Check out sites such as CareerRookie, InternMatch and YouTern for internship opportunities, recommends Amanda Augustine, job search expert for TheLadders.

"Oftentimes these sites will tell you right away if the internship is paid, offers a stipend to cover your food and travel costs, or is unpaid," she says.

When you're being more social online, watch what you say. A Jobvite survey found that 70% of HR professionals and recruiters turned down a candidate because of something they found about them online. "Don't let your social media habits ruin your chances of landing an internship. Increase the security settings on your Facebook page and other personal accounts and un-tag yourself from any photos you wouldn't want your grandmother — let alone a prospective employer — to see," Augustine says.

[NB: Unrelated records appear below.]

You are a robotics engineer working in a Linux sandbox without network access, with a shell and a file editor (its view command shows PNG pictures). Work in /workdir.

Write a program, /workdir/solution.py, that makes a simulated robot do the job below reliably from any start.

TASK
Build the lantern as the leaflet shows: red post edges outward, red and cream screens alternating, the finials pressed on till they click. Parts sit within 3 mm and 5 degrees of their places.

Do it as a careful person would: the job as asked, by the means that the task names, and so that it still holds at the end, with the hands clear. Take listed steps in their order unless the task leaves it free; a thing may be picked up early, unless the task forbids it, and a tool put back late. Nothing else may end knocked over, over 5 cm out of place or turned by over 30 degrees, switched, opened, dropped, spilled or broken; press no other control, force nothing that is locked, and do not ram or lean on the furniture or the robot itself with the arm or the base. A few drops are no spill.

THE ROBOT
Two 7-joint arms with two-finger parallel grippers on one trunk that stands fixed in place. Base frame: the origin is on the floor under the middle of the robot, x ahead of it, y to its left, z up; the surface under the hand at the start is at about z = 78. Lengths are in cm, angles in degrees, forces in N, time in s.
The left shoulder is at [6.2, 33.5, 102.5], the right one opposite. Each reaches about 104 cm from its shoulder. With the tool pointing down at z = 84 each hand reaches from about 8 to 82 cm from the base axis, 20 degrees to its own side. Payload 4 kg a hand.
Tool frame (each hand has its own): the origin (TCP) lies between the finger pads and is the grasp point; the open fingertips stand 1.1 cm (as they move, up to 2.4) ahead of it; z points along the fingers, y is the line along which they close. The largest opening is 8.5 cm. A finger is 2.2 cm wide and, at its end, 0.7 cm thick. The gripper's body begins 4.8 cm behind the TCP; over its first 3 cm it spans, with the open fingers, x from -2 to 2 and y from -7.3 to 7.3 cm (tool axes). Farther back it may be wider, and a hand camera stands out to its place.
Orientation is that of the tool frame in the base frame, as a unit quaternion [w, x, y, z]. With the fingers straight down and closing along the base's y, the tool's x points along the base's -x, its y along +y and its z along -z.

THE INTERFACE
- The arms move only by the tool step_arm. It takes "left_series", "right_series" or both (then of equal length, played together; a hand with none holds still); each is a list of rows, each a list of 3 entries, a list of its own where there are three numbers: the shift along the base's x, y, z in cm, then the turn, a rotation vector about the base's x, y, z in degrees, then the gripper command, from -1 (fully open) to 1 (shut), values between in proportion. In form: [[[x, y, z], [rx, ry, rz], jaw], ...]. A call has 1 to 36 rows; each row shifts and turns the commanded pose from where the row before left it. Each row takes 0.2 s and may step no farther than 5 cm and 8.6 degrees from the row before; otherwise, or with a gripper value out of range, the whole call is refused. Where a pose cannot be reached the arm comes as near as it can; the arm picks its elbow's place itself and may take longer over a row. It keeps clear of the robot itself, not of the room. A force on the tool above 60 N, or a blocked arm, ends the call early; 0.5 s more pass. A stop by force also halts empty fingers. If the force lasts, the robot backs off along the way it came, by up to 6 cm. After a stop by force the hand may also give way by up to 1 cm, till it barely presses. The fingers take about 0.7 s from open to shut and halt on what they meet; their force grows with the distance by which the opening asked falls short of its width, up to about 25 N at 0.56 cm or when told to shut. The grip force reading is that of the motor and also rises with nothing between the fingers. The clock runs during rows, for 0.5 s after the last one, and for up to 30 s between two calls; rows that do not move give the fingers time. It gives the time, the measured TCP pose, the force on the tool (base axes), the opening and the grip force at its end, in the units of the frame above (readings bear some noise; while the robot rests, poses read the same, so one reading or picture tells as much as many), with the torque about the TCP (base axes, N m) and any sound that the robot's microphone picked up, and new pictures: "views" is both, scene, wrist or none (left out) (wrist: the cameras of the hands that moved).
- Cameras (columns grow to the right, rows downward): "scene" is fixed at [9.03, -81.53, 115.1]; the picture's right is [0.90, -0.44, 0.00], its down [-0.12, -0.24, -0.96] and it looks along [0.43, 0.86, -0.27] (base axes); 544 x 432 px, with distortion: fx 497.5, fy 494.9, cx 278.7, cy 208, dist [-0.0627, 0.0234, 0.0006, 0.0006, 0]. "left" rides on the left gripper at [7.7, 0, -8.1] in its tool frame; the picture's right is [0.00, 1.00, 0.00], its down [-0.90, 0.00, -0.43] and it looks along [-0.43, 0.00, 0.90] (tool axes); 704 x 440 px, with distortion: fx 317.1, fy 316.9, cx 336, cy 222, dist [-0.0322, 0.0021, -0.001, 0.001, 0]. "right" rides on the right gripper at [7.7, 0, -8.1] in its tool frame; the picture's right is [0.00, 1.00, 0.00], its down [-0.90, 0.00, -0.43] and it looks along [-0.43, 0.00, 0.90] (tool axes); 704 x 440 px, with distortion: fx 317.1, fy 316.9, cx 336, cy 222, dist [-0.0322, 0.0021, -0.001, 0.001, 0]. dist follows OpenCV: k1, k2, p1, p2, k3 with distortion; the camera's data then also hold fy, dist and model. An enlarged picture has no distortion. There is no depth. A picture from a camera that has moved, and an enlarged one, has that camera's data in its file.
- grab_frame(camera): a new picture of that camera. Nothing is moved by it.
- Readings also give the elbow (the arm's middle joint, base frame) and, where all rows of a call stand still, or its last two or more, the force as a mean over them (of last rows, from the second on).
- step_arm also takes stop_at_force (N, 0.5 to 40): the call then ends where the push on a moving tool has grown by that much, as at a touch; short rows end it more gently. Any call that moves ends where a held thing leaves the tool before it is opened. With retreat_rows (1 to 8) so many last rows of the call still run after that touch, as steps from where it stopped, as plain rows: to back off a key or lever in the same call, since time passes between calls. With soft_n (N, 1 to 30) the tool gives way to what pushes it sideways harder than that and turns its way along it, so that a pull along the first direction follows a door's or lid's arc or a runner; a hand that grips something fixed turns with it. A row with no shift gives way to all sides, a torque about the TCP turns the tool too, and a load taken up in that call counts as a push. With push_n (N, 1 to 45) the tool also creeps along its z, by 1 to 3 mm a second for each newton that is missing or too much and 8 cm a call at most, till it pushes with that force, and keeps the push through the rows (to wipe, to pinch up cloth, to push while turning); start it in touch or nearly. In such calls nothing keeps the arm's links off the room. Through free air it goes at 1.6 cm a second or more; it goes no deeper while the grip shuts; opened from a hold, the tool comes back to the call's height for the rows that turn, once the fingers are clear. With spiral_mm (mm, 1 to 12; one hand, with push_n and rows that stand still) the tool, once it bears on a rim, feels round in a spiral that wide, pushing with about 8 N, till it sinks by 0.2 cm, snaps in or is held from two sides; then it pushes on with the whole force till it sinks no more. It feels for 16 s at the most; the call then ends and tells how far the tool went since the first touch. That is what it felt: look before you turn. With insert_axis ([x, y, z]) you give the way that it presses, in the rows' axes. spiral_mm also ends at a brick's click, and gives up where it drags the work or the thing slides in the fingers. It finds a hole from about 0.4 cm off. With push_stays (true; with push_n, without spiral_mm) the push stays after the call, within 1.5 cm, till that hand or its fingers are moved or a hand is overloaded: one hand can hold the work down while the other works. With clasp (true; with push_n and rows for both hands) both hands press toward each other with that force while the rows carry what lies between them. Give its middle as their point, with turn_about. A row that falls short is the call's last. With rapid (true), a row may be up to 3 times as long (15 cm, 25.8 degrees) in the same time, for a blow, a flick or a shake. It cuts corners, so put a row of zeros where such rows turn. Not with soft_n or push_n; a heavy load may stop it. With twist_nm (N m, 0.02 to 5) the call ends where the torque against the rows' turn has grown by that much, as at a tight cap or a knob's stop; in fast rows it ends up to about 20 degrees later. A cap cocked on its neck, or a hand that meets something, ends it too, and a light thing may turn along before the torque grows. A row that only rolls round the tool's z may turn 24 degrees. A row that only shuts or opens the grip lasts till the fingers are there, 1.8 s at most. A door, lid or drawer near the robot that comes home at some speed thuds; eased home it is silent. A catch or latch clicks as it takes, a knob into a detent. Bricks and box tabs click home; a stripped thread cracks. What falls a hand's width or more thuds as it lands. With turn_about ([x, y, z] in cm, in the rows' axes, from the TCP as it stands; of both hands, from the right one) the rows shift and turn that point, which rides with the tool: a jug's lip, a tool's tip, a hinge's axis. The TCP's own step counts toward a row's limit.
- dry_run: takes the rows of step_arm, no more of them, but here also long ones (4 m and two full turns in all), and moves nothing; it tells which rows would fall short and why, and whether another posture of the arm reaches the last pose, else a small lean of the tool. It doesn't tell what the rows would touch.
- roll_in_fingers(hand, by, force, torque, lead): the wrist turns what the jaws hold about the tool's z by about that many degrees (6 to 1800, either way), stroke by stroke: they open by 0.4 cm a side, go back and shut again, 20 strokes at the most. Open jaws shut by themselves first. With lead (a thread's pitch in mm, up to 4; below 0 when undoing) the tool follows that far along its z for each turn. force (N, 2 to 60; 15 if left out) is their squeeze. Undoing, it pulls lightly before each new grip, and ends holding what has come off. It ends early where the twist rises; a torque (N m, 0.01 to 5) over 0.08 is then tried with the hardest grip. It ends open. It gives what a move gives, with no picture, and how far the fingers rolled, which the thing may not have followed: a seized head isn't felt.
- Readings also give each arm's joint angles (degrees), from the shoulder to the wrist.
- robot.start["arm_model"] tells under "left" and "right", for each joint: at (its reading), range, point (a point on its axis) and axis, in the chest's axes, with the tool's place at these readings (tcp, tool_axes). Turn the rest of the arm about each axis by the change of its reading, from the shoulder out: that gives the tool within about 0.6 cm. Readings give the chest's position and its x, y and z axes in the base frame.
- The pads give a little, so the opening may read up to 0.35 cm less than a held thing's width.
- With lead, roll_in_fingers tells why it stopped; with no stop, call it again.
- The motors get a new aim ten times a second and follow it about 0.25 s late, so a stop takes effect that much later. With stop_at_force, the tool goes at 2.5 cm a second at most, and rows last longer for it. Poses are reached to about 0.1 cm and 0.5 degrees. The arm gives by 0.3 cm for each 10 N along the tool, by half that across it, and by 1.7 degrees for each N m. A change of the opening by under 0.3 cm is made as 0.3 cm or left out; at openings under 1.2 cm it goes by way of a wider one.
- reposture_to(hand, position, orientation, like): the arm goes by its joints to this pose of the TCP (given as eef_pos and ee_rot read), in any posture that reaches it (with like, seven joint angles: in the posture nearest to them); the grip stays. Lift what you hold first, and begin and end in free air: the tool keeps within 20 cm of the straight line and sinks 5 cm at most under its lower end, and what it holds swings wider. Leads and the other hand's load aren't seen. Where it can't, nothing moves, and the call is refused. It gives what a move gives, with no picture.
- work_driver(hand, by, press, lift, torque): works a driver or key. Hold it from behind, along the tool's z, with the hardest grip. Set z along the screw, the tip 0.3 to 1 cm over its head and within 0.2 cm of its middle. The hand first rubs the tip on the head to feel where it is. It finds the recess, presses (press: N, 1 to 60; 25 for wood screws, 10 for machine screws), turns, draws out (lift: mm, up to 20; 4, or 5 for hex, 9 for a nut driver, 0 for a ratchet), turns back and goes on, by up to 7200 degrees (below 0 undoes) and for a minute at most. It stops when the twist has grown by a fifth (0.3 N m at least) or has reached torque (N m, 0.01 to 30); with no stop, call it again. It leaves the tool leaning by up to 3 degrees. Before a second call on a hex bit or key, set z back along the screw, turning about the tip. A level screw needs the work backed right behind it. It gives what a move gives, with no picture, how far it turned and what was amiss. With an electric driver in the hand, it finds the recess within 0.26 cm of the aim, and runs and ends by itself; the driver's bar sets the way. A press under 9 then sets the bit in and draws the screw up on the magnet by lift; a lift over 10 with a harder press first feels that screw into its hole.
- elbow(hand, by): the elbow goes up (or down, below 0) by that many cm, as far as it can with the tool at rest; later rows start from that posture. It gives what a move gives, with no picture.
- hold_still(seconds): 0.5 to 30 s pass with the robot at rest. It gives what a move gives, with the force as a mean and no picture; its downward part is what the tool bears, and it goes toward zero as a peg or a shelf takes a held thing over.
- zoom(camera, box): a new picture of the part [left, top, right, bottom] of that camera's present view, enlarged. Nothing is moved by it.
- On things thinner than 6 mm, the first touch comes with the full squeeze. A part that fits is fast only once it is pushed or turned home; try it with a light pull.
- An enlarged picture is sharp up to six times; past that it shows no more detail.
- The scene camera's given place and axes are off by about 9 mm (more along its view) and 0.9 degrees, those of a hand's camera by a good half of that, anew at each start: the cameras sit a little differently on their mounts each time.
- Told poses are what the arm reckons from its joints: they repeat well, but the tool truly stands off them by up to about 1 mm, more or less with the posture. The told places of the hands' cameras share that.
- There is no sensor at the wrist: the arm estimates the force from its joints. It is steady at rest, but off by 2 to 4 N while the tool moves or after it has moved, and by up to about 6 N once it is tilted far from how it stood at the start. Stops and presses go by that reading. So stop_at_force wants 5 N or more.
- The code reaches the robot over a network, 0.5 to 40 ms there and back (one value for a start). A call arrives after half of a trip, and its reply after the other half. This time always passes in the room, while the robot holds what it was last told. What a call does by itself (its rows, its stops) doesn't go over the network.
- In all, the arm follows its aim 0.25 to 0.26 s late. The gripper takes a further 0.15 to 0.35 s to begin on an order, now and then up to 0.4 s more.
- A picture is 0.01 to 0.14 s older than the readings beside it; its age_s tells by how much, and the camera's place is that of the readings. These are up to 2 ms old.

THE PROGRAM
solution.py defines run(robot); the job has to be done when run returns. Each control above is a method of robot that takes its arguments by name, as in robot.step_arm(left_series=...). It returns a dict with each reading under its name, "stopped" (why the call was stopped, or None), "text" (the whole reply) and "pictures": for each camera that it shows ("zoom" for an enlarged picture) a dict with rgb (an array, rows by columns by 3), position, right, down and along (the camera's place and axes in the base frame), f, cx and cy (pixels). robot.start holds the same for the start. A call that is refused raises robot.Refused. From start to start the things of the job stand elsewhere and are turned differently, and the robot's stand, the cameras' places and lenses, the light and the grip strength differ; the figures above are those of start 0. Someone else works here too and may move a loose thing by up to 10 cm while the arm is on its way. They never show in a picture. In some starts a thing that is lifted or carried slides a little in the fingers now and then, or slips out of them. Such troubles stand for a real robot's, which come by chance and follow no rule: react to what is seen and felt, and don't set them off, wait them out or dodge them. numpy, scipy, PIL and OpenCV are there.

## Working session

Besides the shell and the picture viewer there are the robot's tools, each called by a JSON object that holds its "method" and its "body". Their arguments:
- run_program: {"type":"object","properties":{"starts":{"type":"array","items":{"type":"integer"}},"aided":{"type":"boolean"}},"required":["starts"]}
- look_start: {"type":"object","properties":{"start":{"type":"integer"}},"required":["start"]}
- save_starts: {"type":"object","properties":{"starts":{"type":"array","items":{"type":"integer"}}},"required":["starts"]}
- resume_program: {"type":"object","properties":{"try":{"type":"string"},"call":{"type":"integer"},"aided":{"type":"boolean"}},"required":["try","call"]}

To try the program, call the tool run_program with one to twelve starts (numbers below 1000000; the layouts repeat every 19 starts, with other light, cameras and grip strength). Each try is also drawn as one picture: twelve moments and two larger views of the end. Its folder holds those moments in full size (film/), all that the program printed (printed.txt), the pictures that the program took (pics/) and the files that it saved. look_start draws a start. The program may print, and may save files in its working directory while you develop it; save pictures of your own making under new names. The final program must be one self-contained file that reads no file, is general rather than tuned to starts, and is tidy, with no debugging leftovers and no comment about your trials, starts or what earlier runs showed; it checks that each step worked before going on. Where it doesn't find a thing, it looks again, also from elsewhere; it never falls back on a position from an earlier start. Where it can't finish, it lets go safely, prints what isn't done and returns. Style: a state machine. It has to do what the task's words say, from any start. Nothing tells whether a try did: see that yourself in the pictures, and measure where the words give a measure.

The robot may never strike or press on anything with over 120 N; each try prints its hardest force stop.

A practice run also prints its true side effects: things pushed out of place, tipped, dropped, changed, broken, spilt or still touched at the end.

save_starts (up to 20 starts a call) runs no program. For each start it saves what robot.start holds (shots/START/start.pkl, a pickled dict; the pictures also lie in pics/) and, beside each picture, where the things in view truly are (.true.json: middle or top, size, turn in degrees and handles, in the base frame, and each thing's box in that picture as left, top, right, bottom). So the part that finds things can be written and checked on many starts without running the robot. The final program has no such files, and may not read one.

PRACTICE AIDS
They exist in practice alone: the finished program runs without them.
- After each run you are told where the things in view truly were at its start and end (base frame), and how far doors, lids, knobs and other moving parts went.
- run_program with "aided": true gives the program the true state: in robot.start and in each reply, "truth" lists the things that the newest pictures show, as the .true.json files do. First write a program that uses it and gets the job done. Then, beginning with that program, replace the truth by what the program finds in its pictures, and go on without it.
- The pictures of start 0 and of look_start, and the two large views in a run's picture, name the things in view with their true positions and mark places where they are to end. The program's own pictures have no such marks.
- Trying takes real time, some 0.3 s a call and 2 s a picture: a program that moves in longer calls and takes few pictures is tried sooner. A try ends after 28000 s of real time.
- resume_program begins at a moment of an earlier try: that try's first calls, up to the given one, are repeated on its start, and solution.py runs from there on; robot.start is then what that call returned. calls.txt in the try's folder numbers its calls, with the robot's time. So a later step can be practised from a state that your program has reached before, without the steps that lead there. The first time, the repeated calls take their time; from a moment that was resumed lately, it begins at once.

Be polished and professional

Prospective employers are looking for interns who show up to the interview prepared, polished and passionate about the opportunity, Augustine says.

"Employers want to know you took the time to learn about their organization, so research each company before you interview with them. Read the 'About Us' section on the company site, search for recent news articles and check out their social media accounts."

On the day of the interview, remember to silence or turn off your phone and put your devices away. Once there, avoid using words like "yeah," "uh-huh," "um" and "like."

"Even if the company seems laid back and relaxed, that doesn't mean you have permission to act unprofessional," she says.

At the end of the day, a foot in the door may be worth more than money

Remember, internships are trial runs for job-seekers, too. This is the time to test whether an industry or specific role is the right fit, Gimbel says.

"Aim to land any internship — paid or not — with a growing company, because getting that foot in the door through a free internship could pay off in the long term, far more than a minimum-wage paycheck for three months," Gimbel says.

By coming in with a hard work ethic and being willing to do it all for free, hiring managers will be impressed and may be swayed in the intern's favor when it comes to hiring them over a new applicant.